P.S: We are going to New York tomorrow!!!!!!! yeeeeeeaaaaaaahhhhhhhhhhhhhhhhhh! I am so EXCITED!

Monday, June 23, 2008

Updating

It's really difficult to be away from home especially when you need to deal with people whose trying to control everything.

A day after I got here my Aunt and cousin bought me some stuffs and a cellphone so that they can contact me or call me anytime. I was first staying at my aunt's friend, Auntie Purita. She's so nice to let me stay there. Then @ the mall, I finally got the chance to meet my half brother and he's also so nice. Then we went to the party of my Aunt's friend. I met a lot of people there and all of them know my brother and they keep on saying... "she looks like rodney".

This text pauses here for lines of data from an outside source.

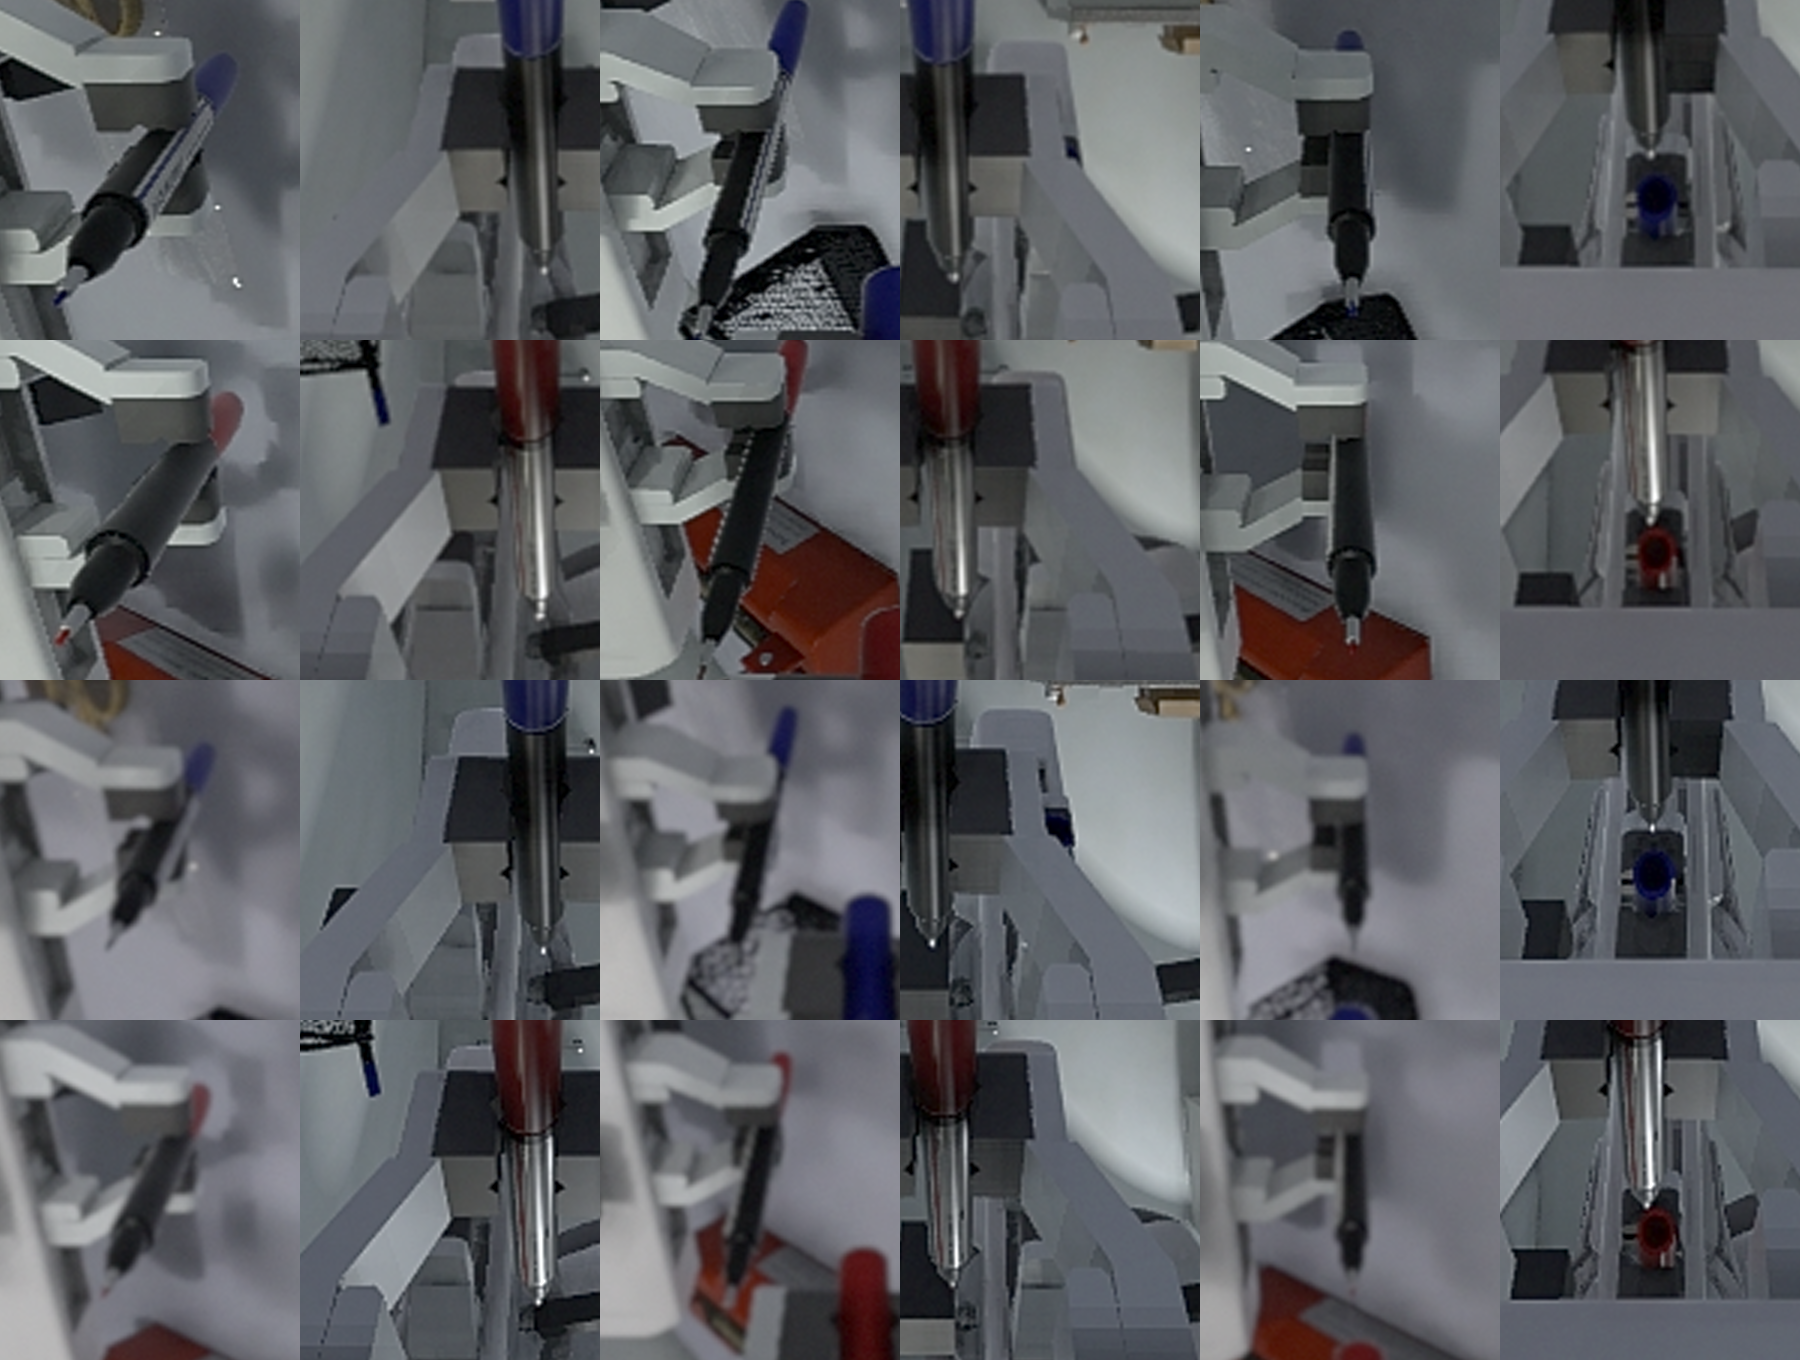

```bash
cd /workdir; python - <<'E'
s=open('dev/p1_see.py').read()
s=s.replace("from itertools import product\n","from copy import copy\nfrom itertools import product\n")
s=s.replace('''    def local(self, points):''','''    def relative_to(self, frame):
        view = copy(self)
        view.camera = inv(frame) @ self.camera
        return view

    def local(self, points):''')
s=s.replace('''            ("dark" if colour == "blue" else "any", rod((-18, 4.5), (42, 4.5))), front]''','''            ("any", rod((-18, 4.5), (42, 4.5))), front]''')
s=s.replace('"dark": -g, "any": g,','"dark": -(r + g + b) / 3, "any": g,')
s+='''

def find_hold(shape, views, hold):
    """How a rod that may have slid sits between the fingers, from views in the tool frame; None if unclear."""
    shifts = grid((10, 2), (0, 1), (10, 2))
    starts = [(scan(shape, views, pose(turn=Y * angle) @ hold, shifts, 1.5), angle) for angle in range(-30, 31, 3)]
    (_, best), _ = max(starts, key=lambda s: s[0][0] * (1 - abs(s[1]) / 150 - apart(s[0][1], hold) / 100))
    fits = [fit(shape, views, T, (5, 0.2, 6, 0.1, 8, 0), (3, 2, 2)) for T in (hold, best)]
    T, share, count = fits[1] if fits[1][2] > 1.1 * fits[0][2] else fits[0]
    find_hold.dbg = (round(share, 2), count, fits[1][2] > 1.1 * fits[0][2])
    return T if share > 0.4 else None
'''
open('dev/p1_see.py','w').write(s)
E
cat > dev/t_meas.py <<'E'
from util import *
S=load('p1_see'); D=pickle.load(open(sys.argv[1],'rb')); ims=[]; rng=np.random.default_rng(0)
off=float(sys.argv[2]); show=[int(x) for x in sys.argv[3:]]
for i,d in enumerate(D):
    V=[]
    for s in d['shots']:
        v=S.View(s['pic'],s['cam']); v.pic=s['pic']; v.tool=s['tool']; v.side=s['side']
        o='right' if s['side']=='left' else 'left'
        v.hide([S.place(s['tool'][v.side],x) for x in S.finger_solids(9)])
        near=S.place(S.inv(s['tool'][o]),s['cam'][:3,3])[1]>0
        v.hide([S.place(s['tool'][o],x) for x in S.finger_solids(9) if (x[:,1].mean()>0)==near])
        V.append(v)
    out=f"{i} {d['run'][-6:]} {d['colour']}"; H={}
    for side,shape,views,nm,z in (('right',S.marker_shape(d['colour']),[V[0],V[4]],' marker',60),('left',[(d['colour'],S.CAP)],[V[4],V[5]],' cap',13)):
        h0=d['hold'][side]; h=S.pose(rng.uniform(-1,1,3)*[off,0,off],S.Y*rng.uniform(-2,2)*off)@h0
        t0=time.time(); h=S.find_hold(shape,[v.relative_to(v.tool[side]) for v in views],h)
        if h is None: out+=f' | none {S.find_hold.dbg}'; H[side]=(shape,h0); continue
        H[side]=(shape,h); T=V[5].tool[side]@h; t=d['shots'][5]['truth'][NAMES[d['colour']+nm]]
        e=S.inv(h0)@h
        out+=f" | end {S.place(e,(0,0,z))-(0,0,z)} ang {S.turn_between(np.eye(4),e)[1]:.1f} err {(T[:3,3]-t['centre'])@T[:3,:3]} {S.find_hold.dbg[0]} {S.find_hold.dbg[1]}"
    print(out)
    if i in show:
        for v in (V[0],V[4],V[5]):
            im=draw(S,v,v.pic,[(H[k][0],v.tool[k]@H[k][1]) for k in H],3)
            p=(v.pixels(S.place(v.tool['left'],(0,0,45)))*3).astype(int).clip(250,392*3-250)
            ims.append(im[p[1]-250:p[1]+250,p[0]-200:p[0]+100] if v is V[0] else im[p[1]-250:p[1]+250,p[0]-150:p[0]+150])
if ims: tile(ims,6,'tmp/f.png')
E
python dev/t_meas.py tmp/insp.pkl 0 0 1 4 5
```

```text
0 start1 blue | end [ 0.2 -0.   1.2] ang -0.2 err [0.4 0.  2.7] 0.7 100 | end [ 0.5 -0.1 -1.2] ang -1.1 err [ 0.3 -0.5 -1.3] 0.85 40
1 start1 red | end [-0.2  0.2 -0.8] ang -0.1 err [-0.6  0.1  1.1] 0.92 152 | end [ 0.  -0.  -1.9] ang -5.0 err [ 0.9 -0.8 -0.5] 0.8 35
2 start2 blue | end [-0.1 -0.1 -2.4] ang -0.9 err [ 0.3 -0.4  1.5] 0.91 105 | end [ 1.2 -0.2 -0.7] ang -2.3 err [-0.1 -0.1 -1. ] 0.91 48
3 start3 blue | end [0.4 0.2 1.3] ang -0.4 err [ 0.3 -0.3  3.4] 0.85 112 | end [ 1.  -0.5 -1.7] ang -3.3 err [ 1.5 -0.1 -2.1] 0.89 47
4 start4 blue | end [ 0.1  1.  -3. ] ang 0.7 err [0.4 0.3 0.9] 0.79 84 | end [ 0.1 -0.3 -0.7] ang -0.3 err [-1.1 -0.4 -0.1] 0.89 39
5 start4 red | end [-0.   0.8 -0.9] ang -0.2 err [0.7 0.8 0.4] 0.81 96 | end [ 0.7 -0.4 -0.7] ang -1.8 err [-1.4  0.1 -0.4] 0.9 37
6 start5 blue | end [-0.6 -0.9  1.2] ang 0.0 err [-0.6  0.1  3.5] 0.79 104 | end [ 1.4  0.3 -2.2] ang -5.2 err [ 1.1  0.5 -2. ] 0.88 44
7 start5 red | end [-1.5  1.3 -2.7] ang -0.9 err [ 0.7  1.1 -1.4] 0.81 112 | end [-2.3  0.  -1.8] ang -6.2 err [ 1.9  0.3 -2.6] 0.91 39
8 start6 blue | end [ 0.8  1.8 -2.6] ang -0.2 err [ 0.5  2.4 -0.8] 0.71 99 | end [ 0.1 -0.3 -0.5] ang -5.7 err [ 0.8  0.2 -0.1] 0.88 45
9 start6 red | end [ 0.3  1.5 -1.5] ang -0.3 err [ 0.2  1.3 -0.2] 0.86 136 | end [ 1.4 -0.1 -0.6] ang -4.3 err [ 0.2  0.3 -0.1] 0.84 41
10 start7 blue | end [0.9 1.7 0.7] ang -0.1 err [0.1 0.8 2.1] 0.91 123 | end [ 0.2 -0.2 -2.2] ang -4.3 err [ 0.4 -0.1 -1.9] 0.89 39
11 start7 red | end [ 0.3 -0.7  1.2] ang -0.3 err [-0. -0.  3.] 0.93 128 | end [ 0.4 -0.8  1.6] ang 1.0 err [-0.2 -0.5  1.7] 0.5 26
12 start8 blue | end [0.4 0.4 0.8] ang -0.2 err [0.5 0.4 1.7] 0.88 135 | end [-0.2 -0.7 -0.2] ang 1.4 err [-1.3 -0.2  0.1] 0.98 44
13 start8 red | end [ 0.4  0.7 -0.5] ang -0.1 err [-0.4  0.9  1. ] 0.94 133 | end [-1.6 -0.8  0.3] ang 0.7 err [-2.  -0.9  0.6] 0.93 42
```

I'm really happy to finally meet him. He's my closest connection to dad. He's really nice to me and i can feel that he's also happy to see me. He even invited us to go to their house yesterday and he cooked all of my favorite food. He was also asking me to stay with him and move in their house but I don't want to be a burden to him since I need to find a job soon and he will be obligated to bring me to work and of course fetch me.

So far, everything is still under my control... STILL. For now, someone is helping me to find a job in hospitals and I'm baby sitting my niece and nephew.